My daughter is very clever at two and one-third years of age. Not a day goes by when she doesn't surprise and delight me with something new she's learned. She just returned from a weekend with her grandparents, and proceeded to strut her newly-acquired linguistic stuff.

That a very very big butterfly!

Mummy [com]puter is tiny tiny one!

A missing verb here, an elided article there, sure, but I was amazed at the assured use of repetition for the purpose of intensificatory reduplication. I was stumped as to what to call this, as I started out thinking about reduplication, but wikipedia's article on it gave me little clue as to whether I was right. Google eventually sent me to the Language Log for the above-linked blog post. Reading the very very good post also let me know why I had such trouble finding a description of the process:

When I realized in 1999 that intensificatory reduplication (of both adjective modifiers in the noun phrase and adverb premodifiers in adjective phrases and adverb phrases) needed to be described in the Adjectives and Adverbs chapter of The Cambridge Grammar of the English Language, I rummaged around in all the earlier reference grammars I could find to see what they had said about it, and the answer was that the exact facts had apparently never been recorded.

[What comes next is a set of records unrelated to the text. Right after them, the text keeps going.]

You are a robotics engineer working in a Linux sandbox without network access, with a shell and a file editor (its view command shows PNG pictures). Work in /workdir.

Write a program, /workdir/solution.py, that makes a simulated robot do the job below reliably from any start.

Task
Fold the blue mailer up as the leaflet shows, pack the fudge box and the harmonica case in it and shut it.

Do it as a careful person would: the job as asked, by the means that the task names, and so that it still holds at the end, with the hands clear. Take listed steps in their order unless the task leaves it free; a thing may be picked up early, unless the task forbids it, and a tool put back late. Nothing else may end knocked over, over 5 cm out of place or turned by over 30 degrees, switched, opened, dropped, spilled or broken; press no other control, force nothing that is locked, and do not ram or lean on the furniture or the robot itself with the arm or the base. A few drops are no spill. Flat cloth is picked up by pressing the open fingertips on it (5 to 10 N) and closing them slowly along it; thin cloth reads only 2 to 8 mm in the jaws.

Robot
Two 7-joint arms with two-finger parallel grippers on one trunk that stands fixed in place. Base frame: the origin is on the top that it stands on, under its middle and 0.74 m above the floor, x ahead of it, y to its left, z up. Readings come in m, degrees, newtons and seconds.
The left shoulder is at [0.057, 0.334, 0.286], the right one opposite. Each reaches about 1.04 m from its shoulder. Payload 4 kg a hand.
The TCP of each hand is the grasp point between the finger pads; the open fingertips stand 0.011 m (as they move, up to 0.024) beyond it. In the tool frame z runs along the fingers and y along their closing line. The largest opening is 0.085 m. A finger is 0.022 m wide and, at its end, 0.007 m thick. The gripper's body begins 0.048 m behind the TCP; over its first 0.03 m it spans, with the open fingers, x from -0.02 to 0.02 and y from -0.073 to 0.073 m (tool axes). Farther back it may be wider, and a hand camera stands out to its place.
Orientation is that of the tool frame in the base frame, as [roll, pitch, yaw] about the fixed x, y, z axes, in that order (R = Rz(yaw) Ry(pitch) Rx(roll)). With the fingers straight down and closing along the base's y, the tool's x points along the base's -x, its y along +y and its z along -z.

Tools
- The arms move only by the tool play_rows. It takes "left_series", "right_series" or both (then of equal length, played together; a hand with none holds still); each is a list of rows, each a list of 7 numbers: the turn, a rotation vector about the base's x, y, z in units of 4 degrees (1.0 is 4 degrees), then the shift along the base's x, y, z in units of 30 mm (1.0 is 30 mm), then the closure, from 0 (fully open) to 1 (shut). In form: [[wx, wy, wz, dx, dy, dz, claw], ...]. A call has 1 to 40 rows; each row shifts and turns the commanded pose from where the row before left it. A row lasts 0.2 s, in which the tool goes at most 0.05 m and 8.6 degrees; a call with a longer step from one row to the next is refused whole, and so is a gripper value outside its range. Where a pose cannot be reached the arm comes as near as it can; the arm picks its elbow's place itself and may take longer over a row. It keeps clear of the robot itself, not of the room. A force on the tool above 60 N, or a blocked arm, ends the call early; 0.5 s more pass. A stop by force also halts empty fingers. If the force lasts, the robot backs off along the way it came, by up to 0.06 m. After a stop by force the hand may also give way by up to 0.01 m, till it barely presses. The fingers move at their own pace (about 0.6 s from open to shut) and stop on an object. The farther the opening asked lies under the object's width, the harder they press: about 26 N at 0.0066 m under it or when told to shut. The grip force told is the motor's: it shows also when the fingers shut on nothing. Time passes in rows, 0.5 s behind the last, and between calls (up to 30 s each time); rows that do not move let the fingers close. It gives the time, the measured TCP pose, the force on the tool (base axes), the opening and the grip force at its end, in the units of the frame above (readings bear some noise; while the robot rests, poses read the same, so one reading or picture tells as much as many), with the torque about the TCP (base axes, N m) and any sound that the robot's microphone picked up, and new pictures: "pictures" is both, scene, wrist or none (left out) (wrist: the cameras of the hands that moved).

What Rodney Huddleston and I wrote for Chapter 6 of The Cambridge Grammar (pages 561-562) was apparently the first description that dealt with both adjectives and adverbs.

It's strange. The Language Log only came onto my personal radar when it covered LOLCODE, but it now requires an honoured place on my blogroll. My weekend has been filled with it, since I've become obsessed with the recent controversy over the Pirahã, as described in the New Yorker. The Language Log's coverage of Dan Everett's work has been a great introduction to the topic.